The Deep Beyond was looking more and more attractive. At least lethal fungi came there only if someone brought them in.

They walked on toward a clearer patch of flattish rock with only a single massive triangular piece of lava sticking out of it, like a deformed, acne-ridden troll’s nose twenty feet high that trickled smoke from cracks around its base. A shimmering greenish light seemed to hang over it, and Daiyar stopped, looking backward and forward. Her ears twitched.

“What is it?” he asked.

“The heat indicates high-metabolism life forms,” she said.
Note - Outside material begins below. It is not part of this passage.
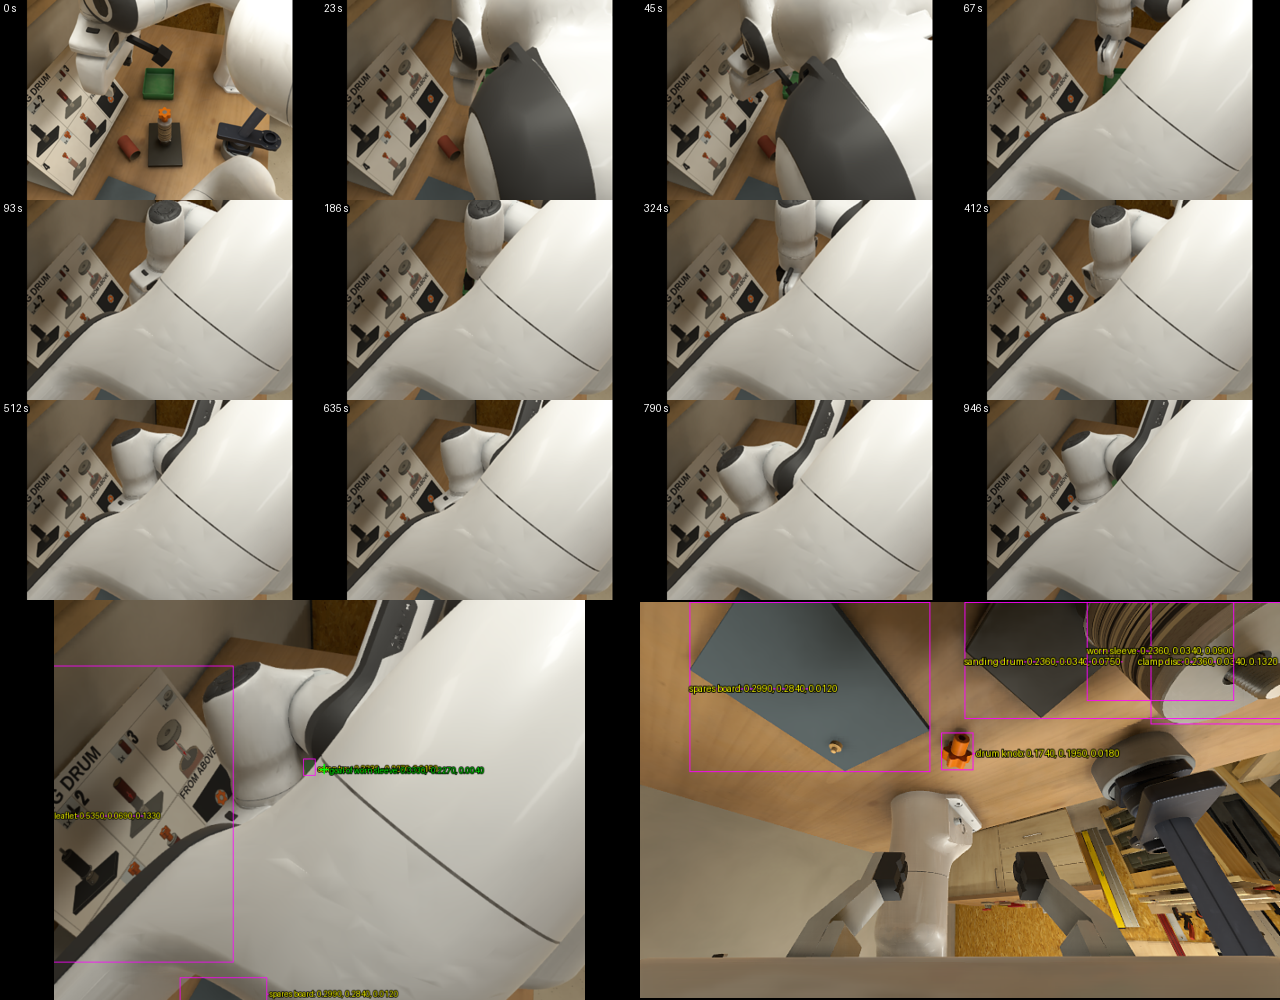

It did. The first few skittered out of the fissures in the base of the rock as he watched. One made a beeline for his boot, and he stamped in reflex. What he could see when he raised his foot was just like the zombie-rats that had plagued him in the prison cell, the ones he was beginning to remember with nostalgia.

Except that this one was about the size of his thumb, or a large cockroach.

“Rodents of unusual size!” Daiyar said, a frantic overtone in her voice. “Quickly! There will be thousands in a few moments!”

Unusual size?
Jeremy thought—or some part of his mind gibbered.
I thought that meant unusually
large
size! Damn Demotic and damn its precision!